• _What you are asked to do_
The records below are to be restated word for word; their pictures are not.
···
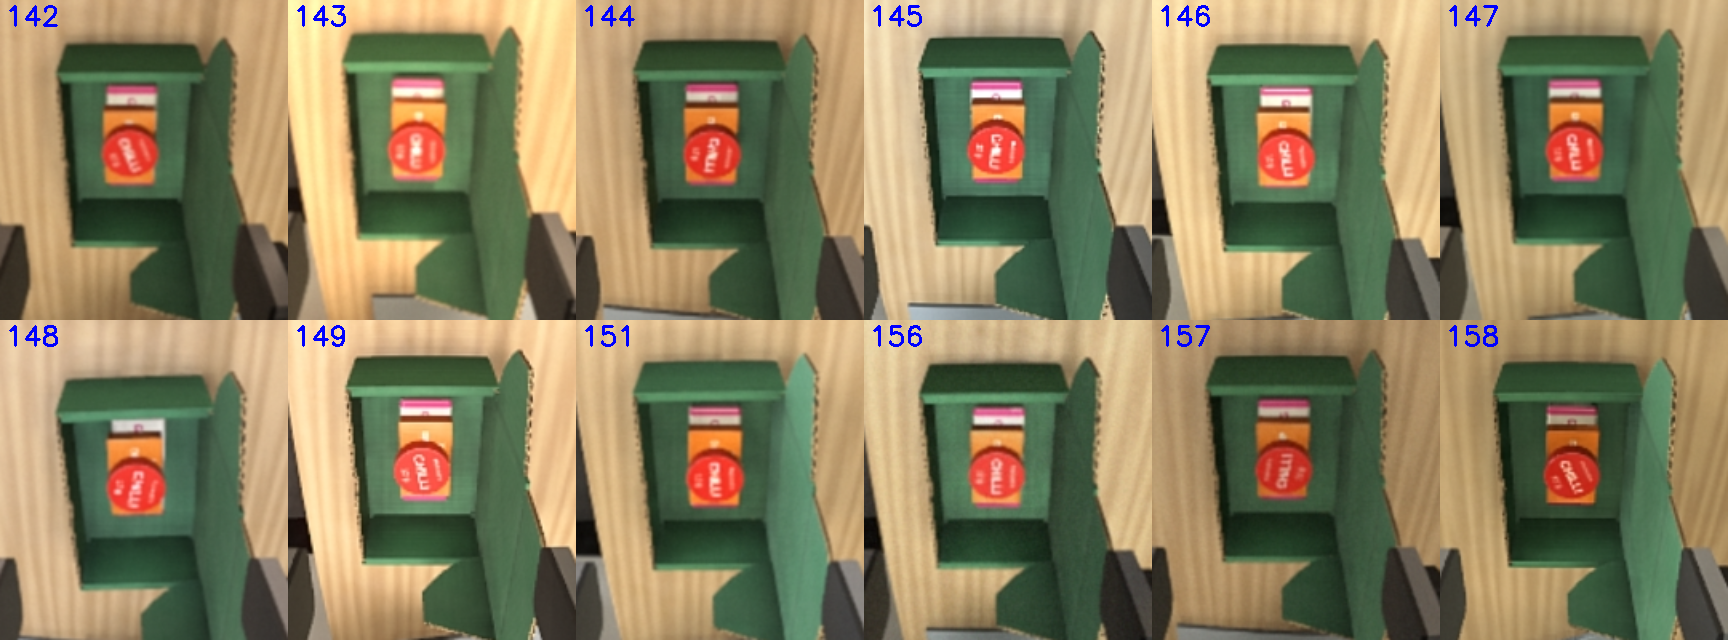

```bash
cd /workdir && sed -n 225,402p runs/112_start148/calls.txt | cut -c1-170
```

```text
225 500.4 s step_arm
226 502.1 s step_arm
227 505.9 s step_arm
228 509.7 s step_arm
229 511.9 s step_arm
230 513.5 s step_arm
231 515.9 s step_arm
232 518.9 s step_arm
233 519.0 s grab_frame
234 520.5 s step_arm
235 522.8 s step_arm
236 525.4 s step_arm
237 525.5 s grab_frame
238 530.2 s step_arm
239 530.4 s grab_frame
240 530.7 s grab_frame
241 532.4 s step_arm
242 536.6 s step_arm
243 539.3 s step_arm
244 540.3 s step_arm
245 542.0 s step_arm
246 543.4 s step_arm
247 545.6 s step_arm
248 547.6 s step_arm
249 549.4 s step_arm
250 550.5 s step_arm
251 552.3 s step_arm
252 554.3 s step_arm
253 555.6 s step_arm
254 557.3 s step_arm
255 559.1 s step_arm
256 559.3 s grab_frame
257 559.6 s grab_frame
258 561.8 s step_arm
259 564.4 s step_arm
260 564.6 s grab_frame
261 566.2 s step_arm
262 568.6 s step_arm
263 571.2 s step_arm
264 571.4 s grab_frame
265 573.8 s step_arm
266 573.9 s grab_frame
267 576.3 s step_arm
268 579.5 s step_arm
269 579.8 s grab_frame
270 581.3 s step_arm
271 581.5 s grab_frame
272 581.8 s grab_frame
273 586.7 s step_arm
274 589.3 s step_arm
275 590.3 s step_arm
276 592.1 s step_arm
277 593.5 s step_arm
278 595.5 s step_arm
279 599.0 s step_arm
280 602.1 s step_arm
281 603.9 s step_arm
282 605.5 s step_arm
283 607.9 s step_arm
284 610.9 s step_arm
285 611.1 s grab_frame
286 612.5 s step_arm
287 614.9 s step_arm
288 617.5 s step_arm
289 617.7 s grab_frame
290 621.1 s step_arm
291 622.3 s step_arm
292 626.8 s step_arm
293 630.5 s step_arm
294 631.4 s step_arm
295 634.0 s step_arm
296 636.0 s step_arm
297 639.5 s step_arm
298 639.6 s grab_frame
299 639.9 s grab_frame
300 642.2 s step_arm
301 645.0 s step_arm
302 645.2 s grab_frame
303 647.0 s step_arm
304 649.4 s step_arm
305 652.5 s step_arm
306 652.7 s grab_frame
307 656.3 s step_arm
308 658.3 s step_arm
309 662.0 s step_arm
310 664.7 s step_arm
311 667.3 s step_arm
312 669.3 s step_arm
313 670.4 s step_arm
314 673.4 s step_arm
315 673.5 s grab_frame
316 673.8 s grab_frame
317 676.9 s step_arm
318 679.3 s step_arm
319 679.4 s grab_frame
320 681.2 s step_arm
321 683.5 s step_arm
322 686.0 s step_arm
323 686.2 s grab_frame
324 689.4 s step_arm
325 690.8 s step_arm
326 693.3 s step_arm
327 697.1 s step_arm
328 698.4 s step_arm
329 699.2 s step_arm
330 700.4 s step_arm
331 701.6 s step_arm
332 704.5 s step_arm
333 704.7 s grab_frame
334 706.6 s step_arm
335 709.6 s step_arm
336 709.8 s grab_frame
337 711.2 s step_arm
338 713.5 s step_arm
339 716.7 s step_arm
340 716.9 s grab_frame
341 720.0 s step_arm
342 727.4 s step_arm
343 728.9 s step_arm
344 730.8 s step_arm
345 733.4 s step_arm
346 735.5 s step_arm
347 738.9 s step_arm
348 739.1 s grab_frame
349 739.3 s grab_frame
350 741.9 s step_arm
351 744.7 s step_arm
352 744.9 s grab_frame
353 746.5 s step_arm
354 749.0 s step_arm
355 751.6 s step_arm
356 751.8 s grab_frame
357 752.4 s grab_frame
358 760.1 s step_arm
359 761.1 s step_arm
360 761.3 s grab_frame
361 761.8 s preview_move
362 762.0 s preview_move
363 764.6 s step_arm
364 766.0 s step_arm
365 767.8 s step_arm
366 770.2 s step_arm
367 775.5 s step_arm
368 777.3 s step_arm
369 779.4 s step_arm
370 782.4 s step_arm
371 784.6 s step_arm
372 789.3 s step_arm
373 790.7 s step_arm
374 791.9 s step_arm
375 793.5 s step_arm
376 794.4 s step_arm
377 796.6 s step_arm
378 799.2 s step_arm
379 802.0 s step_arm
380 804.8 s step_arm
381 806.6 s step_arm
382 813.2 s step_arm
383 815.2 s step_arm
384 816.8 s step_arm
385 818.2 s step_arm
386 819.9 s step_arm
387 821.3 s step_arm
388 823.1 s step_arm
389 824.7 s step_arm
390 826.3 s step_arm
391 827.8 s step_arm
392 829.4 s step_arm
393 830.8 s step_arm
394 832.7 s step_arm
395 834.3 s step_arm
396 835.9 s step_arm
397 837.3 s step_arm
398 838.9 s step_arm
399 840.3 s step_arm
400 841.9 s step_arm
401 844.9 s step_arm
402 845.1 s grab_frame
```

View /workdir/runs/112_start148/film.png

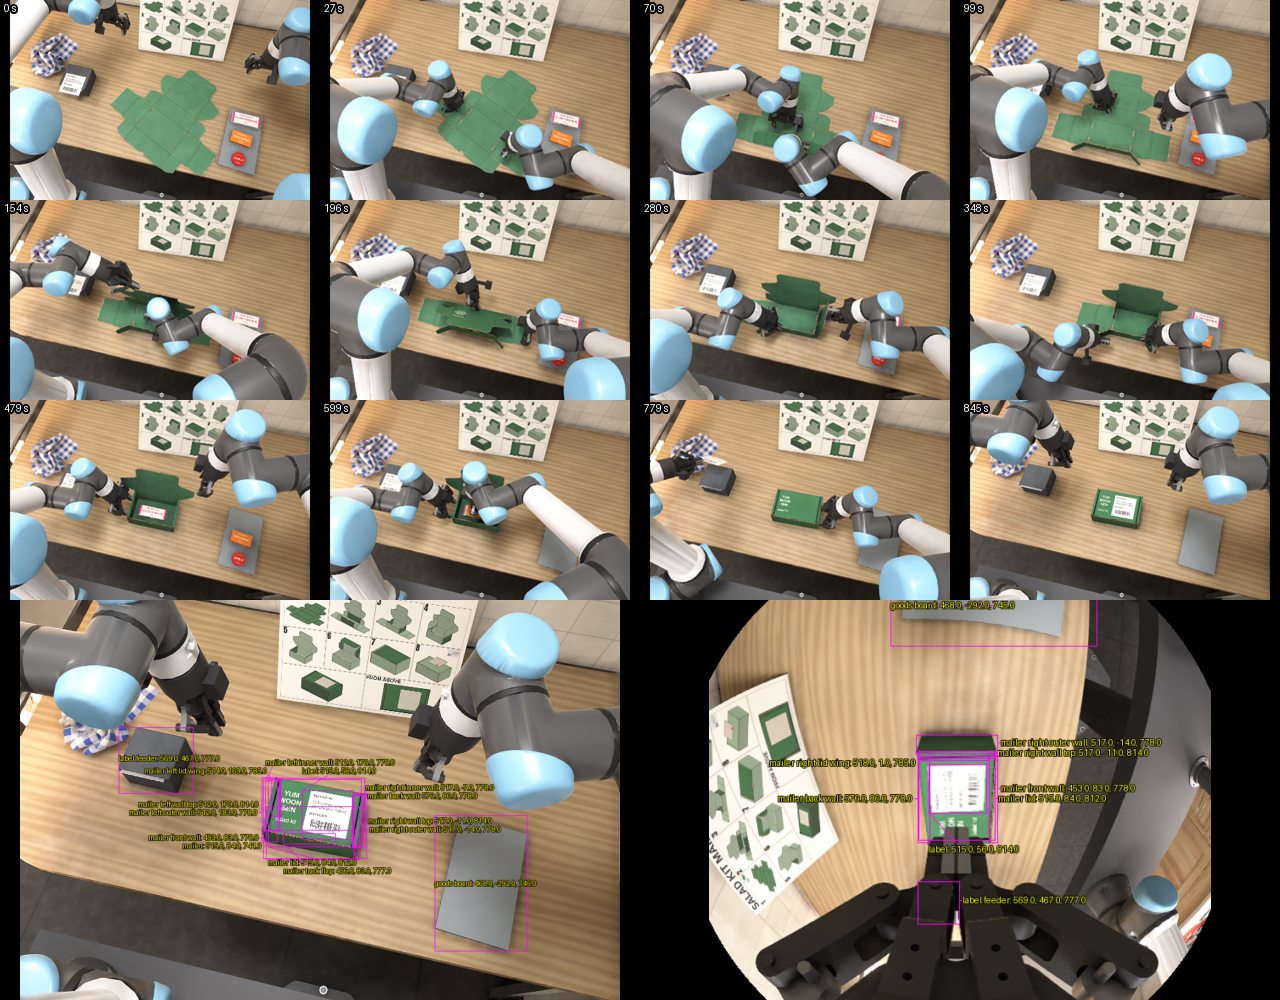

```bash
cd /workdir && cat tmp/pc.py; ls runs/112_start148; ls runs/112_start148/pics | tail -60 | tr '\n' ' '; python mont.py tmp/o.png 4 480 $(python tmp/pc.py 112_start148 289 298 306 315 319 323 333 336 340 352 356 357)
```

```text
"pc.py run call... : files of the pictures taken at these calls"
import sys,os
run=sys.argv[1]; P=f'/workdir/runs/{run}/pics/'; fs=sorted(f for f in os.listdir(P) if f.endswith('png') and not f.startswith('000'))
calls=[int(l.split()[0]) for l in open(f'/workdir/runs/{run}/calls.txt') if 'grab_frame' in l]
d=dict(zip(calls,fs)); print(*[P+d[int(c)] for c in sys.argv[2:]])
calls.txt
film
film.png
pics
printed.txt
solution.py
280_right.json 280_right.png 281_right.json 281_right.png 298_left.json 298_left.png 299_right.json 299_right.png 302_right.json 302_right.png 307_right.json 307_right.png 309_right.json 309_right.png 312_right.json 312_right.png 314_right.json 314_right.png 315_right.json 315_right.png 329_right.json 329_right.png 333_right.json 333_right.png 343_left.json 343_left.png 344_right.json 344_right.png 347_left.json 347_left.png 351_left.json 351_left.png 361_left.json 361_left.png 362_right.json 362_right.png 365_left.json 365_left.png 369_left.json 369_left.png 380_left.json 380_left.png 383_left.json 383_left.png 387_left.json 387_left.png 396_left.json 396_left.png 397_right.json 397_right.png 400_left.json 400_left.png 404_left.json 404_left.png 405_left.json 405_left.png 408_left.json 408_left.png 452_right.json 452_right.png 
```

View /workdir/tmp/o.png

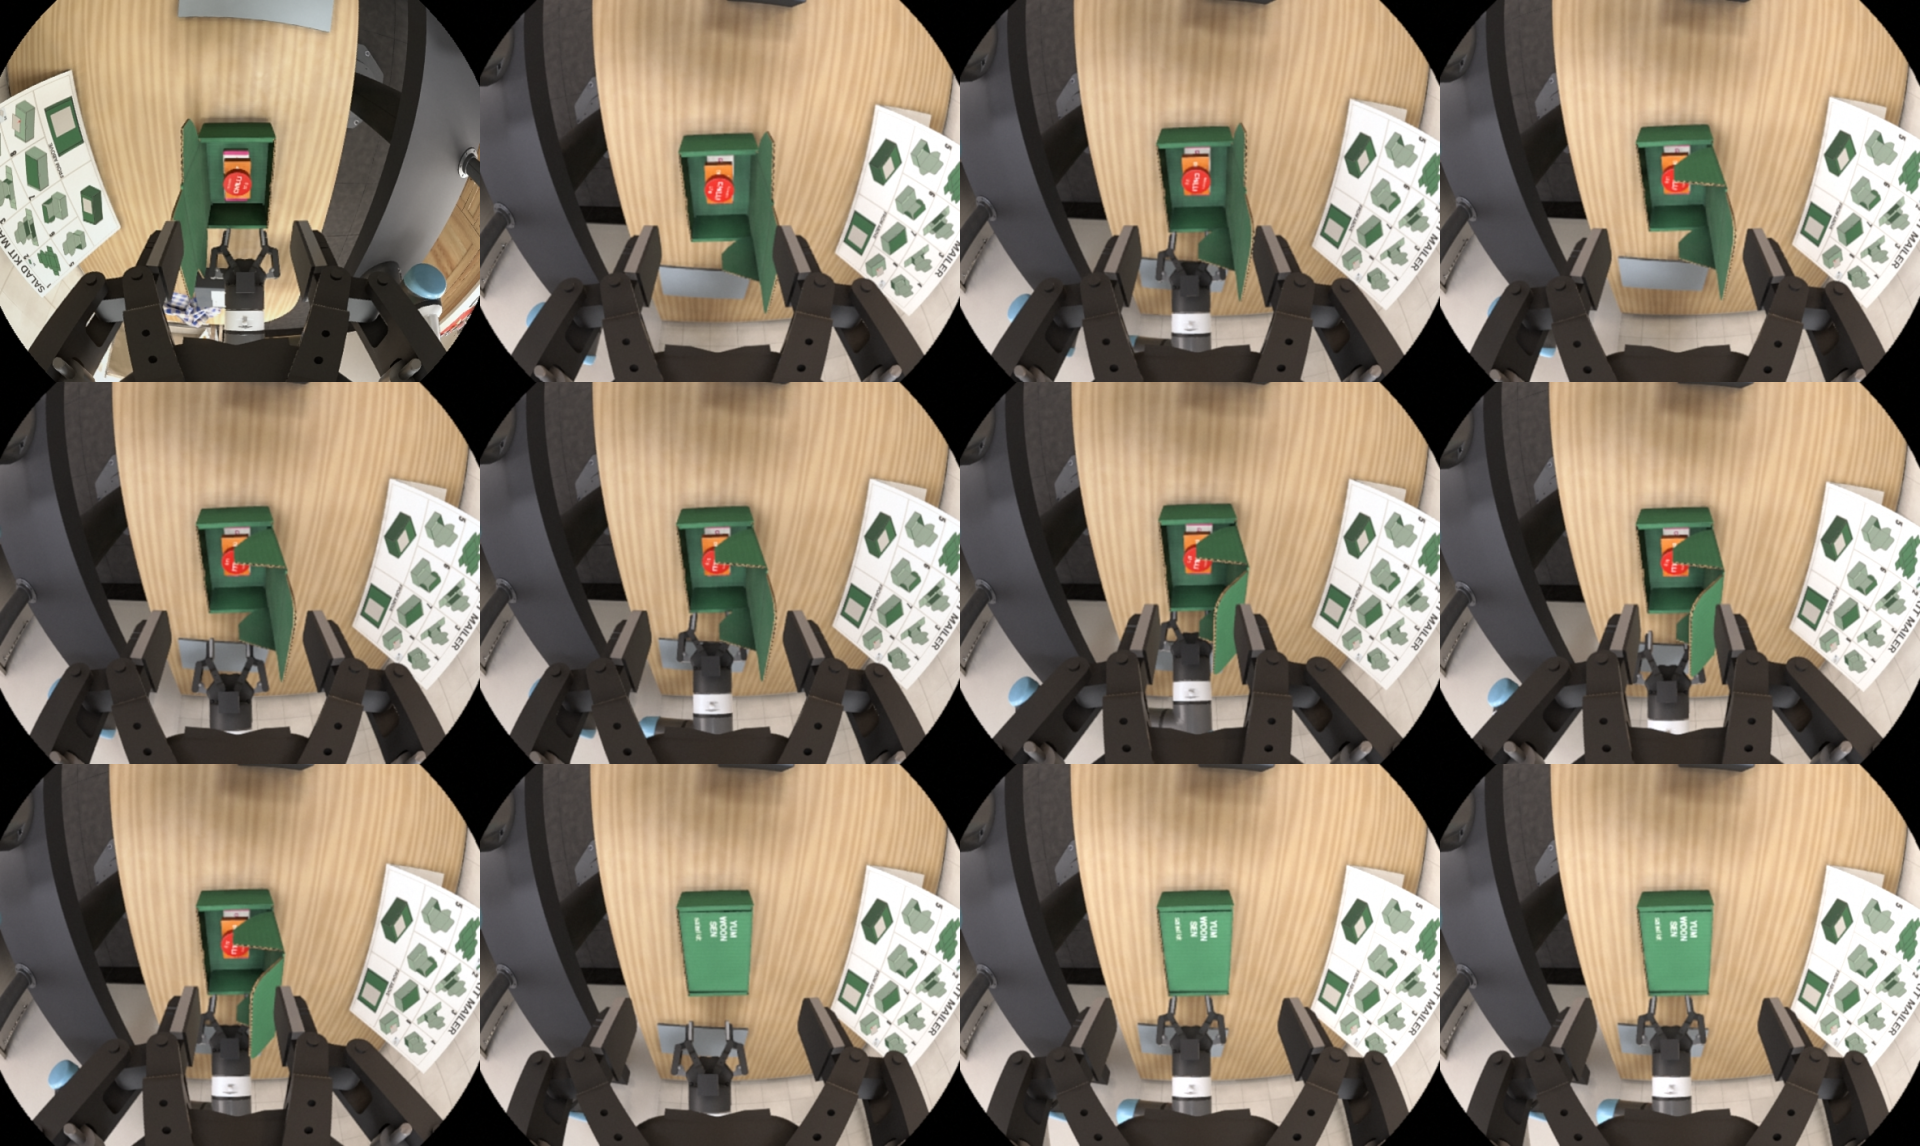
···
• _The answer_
```bash
cd /workdir && sed -n 225,402p runs/112_start148/calls.txt | cut -c1-170
```

```text
225 500.4 s step_arm
226 502.1 s step_arm
227 505.9 s step_arm
228 509.7 s step_arm
229 511.9 s step_arm
230 513.5 s step_arm
231 515.9 s step_arm
232 518.9 s step_arm
233 519.0 s grab_frame
234 520.5 s step_arm
235 522.8 s step_arm
236 525.4 s step_arm
237 525.5 s grab_frame
238 530.2 s step_arm
239 530.4 s grab_frame
240 530.7 s grab_frame
241 532.4 s step_arm
242 536.6 s step_arm
243 539.3 s step_arm
244 540.3 s step_arm
245 542.0 s step_arm
246 543.4 s step_arm
247 545.6 s step_arm
248 547.6 s step_arm
249 549.4 s step_arm
250 550.5 s step_arm
251 552.3 s step_arm
252 554.3 s step_arm
253 555.6 s step_arm
254 557.3 s step_arm
255 559.1 s step_arm
256 559.3 s grab_frame
257 559.6 s grab_frame
258 561.8 s step_arm
259 564.4 s step_arm
260 564.6 s grab_frame
261 566.2 s step_arm
262 568.6 s step_arm
263 571.2 s step_arm
264 571.4 s grab_frame
265 573.8 s step_arm
266 573.9 s grab_frame
267 576.3 s step_arm
268 579.5 s step_arm
269 579.8 s grab_frame
270 581.3 s step_arm
271 581.5 s grab_frame
272 581.8 s grab_frame
273 586.7 s step_arm
274 589.3 s step_arm
275 590.3 s step_arm
276 592.1 s step_arm
277 593.5 s step_arm
278 595.5 s step_arm
279 599.0 s step_arm
280 602.1 s step_arm
281 603.9 s step_arm
282 605.5 s step_arm
283 607.9 s step_arm
284 610.9 s step_arm
285 611.1 s grab_frame
286 612.5 s step_arm
287 614.9 s step_arm
288 617.5 s step_arm
289 617.7 s grab_frame
290 621.1 s step_arm
291 622.3 s step_arm
292 626.8 s step_arm
293 630.5 s step_arm
294 631.4 s step_arm
295 634.0 s step_arm
296 636.0 s step_arm
297 639.5 s step_arm
298 639.6 s grab_frame
299 639.9 s grab_frame
300 642.2 s step_arm
301 645.0 s step_arm
302 645.2 s grab_frame
303 647.0 s step_arm
304 649.4 s step_arm
305 652.5 s step_arm
306 652.7 s grab_frame
307 656.3 s step_arm
308 658.3 s step_arm
309 662.0 s step_arm
310 664.7 s step_arm
311 667.3 s step_arm
312 669.3 s step_arm
313 670.4 s step_arm
314 673.4 s step_arm
315 673.5 s grab_frame
316 673.8 s grab_frame
317 676.9 s step_arm
318 679.3 s step_arm
319 679.4 s grab_frame
320 681.2 s step_arm
321 683.5 s step_arm
322 686.0 s step_arm
323 686.2 s grab_frame
324 689.4 s step_arm
325 690.8 s step_arm
326 693.3 s step_arm
327 697.1 s step_arm
328 698.4 s step_arm
329 699.2 s step_arm
330 700.4 s step_arm
331 701.6 s step_arm
332 704.5 s step_arm
333 704.7 s grab_frame
334 706.6 s step_arm
335 709.6 s step_arm
336 709.8 s grab_frame
337 711.2 s step_arm
338 713.5 s step_arm
339 716.7 s step_arm
340 716.9 s grab_frame
341 720.0 s step_arm
342 727.4 s step_arm
343 728.9 s step_arm
344 730.8 s step_arm
345 733.4 s step_arm
346 735.5 s step_arm
347 738.9 s step_arm
348 739.1 s grab_frame
349 739.3 s grab_frame
350 741.9 s step_arm
351 744.7 s step_arm
352 744.9 s grab_frame
353 746.5 s step_arm
354 749.0 s step_arm
355 751.6 s step_arm
356 751.8 s grab_frame
357 752.4 s grab_frame
358 760.1 s step_arm
359 761.1 s step_arm
360 761.3 s grab_frame
361 761.8 s preview_move
362 762.0 s preview_move
363 764.6 s step_arm
364 766.0 s step_arm
365 767.8 s step_arm
366 770.2 s step_arm
367 775.5 s step_arm
368 777.3 s step_arm
369 779.4 s step_arm
370 782.4 s step_arm
371 784.6 s step_arm
372 789.3 s step_arm
373 790.7 s step_arm
374 791.9 s step_arm
375 793.5 s step_arm
376 794.4 s step_arm
377 796.6 s step_arm
378 799.2 s step_arm
379 802.0 s step_arm
380 804.8 s step_arm
381 806.6 s step_arm
382 813.2 s step_arm
383 815.2 s step_arm
384 816.8 s step_arm
385 818.2 s step_arm
386 819.9 s step_arm
387 821.3 s step_arm
388 823.1 s step_arm
389 824.7 s step_arm
390 826.3 s step_arm
391 827.8 s step_arm
392 829.4 s step_arm
393 830.8 s step_arm
394 832.7 s step_arm
395 834.3 s step_arm
396 835.9 s step_arm
397 837.3 s step_arm
398 838.9 s step_arm
399 840.3 s step_arm
400 841.9 s step_arm
401 844.9 s step_arm
402 845.1 s grab_frame
```

View /workdir/runs/112_start148/film.png


```bash
cd /workdir && cat tmp/pc.py; ls runs/112_start148; ls runs/112_start148/pics | tail -60 | tr '\n' ' '; python mont.py tmp/o.png 4 480 $(python tmp/pc.py 112_start148 289 298 306 315 319 323 333 336 340 352 356 357)
```

```text
"pc.py run call... : files of the pictures taken at these calls"
import sys,os
run=sys.argv[1]; P=f'/workdir/runs/{run}/pics/'; fs=sorted(f for f in os.listdir(P) if f.endswith('png') and not f.startswith('000'))
calls=[int(l.split()[0]) for l in open(f'/workdir/runs/{run}/calls.txt') if 'grab_frame' in l]
d=dict(zip(calls,fs)); print(*[P+d[int(c)] for c in sys.argv[2:]])
calls.txt
film
film.png
pics
printed.txt
solution.py
280_right.json 280_right.png 281_right.json 281_right.png 298_left.json 298_left.png 299_right.json 299_right.png 302_right.json 302_right.png 307_right.json 307_right.png 309_right.json 309_right.png 312_right.json 312_right.png 314_right.json 314_right.png 315_right.json 315_right.png 329_right.json 329_right.png 333_right.json 333_right.png 343_left.json 343_left.png 344_right.json 344_right.png 347_left.json 347_left.png 351_left.json 351_left.png 361_left.json 361_left.png 362_right.json 362_right.png 365_left.json 365_left.png 369_left.json 369_left.png 380_left.json 380_left.png 383_left.json 383_left.png 387_left.json 387_left.png 396_left.json 396_left.png 397_right.json 397_right.png 400_left.json 400_left.png 404_left.json 404_left.png 405_left.json 405_left.png 408_left.json 408_left.png 452_right.json 452_right.png 
```

View /workdir/tmp/o.png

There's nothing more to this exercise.